Minaret of Sulayman Pasha Al-Khadim Mosque (Sariyat Al-Jabal, the Ottoman Period, 1528)
The Mosque of Sulayman Pasha was the first, and to a certain degree stylistically the purest, Ottoman mosque in Cairo. It was founded by Sulayman Pasha al-Khadim, the governor of Ottoman Egypt, in 1528. Built in the northern enclosure for the Janissaries, this mosque occupied the site of an older mosque, that of Sidi Sariyya built by a Fatimid governor of Alexandria, Abu-Mansur Qasta in the twelfth century. The plan of the Mosque of Sulayman Pasha is of the Ottoman central domed type. The dome, which covers the prayer hall, and the semi-domes surrounding it are all covered on the exterior with green tiles. The fluted, cylindrical minaret is among the earliest of this Ottoman type in Cairo. The minaret is located between the Haram and the hall of Prayer. It is built in the Ottoman style (pencil) and has 37.1 m height (Figures 4 and 7).
Figure 4: Recent photo of the Mosque of Sulayman Pasha.
Minarets of Muhammad Ali Mosque
The Mosque of Muhammad ‘Ali stands at the northwestern corner of the southern enclosure, where the Striped Palace of al-Nasir Muhammad once stood, and is visible from almost every location in Cairo. It is the best known structure at the Citadel today, and in the colloquial language its name was given to the whole Citadel. Mosque design represents a mixture of local and Turkish architecture, in particular the Sultan Ahmed Mosque in Astana (Hagia Sophia). The mosque’s two slender pencil minarets soar to a height of about 84 meters and each minaret 256 degrees ladder to the end of the second cycle and are identical in terms of architectural and dimensions (Figures 5, 8). The central dome, with its four supporting semi-domes all covered with lead sheets, is 52 meters high.
Figure 5: Recent photo of the Mosque of Muhammad Ali.
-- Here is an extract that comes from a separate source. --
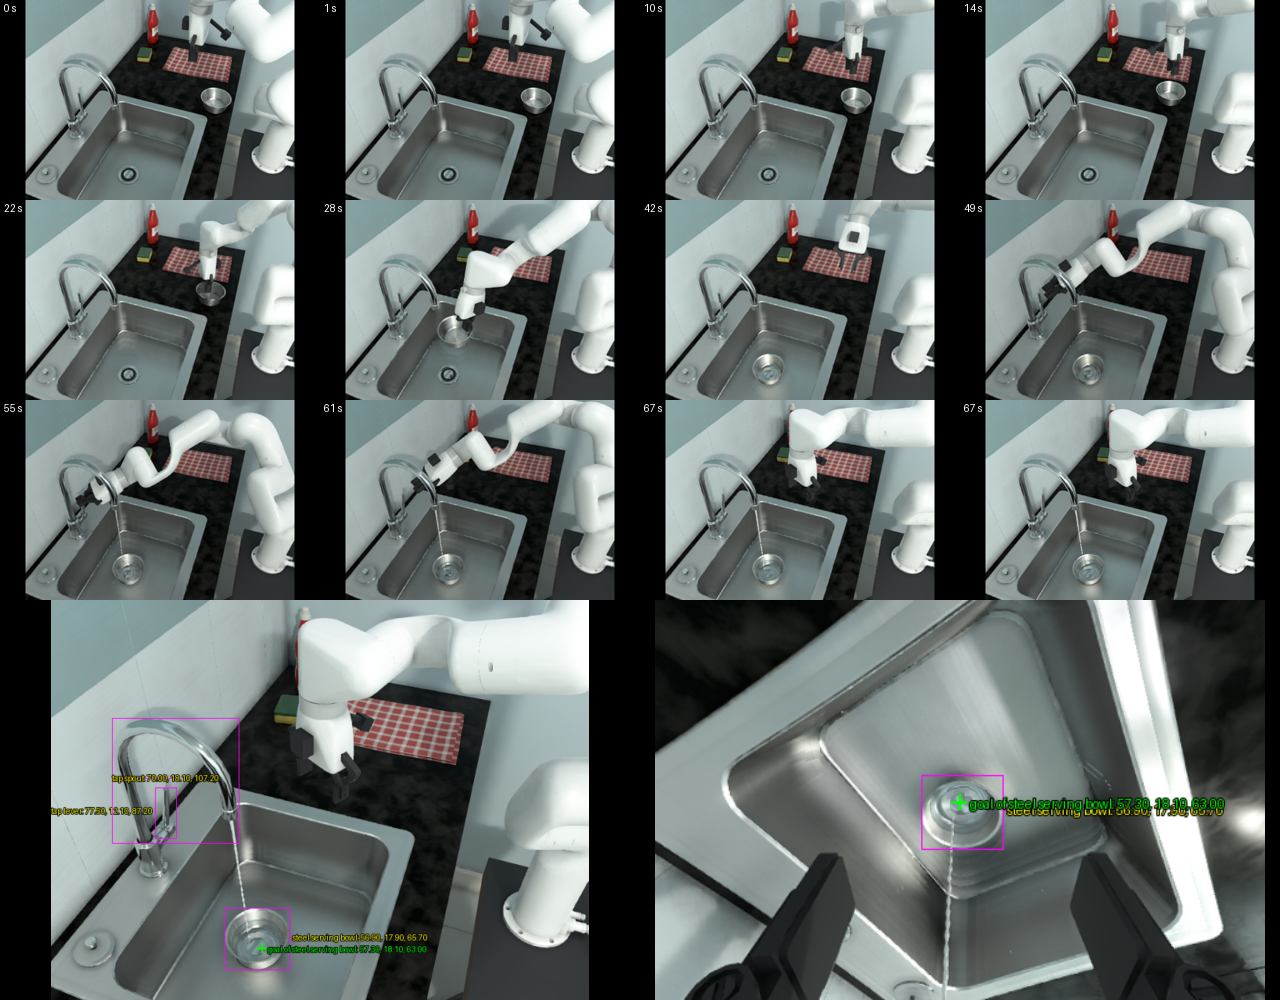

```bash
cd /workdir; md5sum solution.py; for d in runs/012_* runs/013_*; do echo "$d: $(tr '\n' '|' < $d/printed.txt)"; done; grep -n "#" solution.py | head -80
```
Ambient Vibrations Data Acquisition and Analysis
Ambient vibrations analysis, also known as ambient noise testing, has become an increasingly popular tool for earthquake engineering applications in recent years. This technique involves measuring the natural vibrations of a structure in response to ambient environmental forces, such as wind or traffic, using sensors placed within the structure. In the context of historical heritage structures, ambient vibrations analysis has proven to be an effective assessment tool for a number of reasons. Firstly, it allows engineers to assess the structural integrity and stiffness of the building without the need for invasive testing, which could potentially damage or alter the structure. Secondly, it can provide valuable information on the dynamic characteristics of the building, such as its natural frequencies and mode shapes, which can be used to develop accurate structural models for further analysis. Furthermore, ambient vibrations analysis can be particularly useful for development of empirical relationships historical heritage structures (e.g., Gueguen et al., 2014), which may have unique or complex geometries that make traditional testing methods difficult or impossible. In addition, ambient vibrations analysis can be performed over extended periods of time, allowing engineers to monitor the structural health of the building and detect any changes or degradation over time.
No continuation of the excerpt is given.